The Fresno Project is owned by a limited partnership known as Fresno Cogeneration Partners, LP ("FCPLP"), a California limited partnership, with Fresno Cogen Inc. as its general partner. FCPLP acquired the Fresno project in 1994 from a subsidiary of Northwest Natural Gas. Harold E. Dittmer (HED) owns a majority beneficial interest in FCPLP. FERC originally certified the Fresno Project as a QF on January 26, 1988 (FERC docket number QF88-134-001). At that time the Fresno Project was entirely owned by a subsidiary of Northwest Natural Gas and had no electric utility ownership. Since 1994, it has been owned by Fresno Cogeneration Partners, LP. Since the time of its original FERC certification, the Fresno Project has been recertified once to reflect an ownership change. PG&E Corporation and its affiliate, Pacific Gas and Electric Company, are not affiliated in any way with any of the foregoing companies.

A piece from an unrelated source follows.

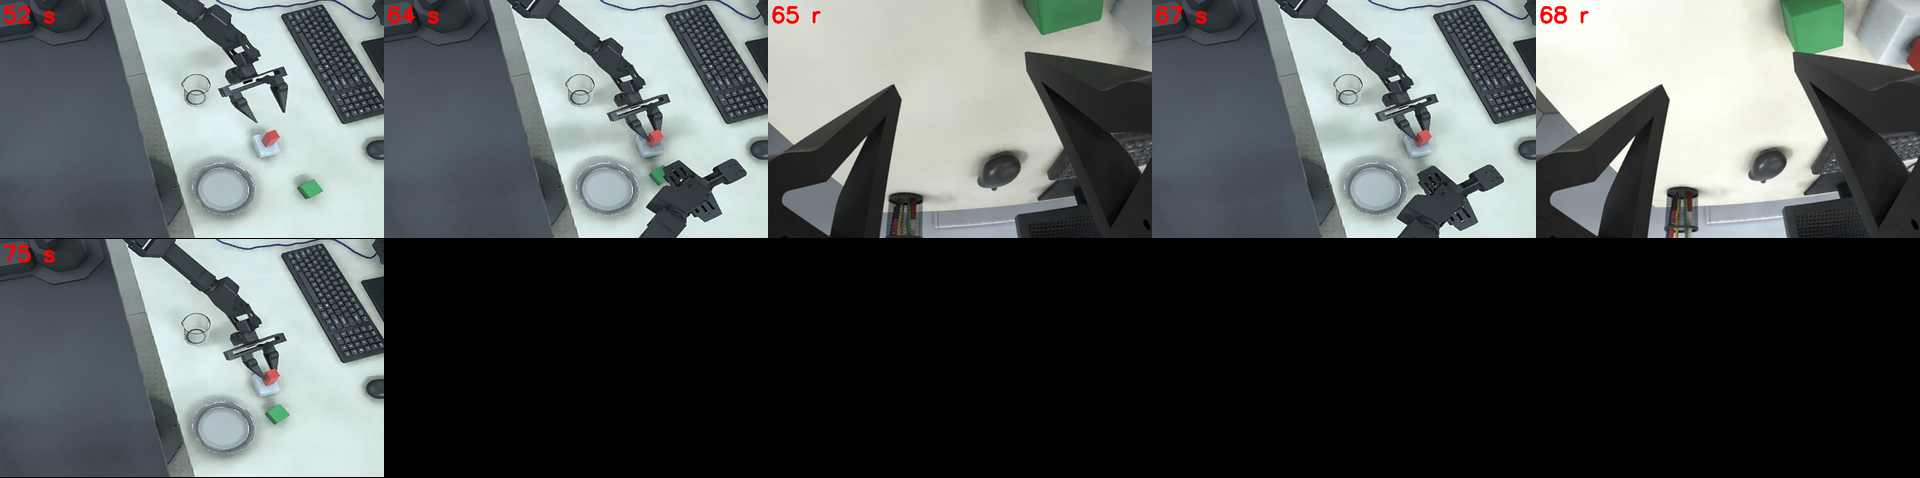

The Santa Maria Project was developed by Santa Maria Associates, LTD with Bonneville Pacific Corporation as its general partner. FERC originally certified the Santa Maria Project as a QF on February 11, 1986 (FERC docket number QF85- 644-000). In December 1994, Santa Maria Associates, LTD sold all of its rights and interest in the project to Santa Maria Cogen, Inc., the current owner. HED owns a majority beneficial interest in the Santa Maria Cogen Inc., or "Santa Maria." Since the time of its original FERC certification, Santa Maria has been recertified five times to reflect a combination of ownership changes, configuration changes, and the addition of an ice making facility. PG&E Corporation and its affiliate, Pacific Gas and Electric Company, are not affiliated in any way with any of the foregoing companies.

c. A detailed description of the historical operational performance of the project[s], including historical production and compliance with performance and efficiency monitoring standards.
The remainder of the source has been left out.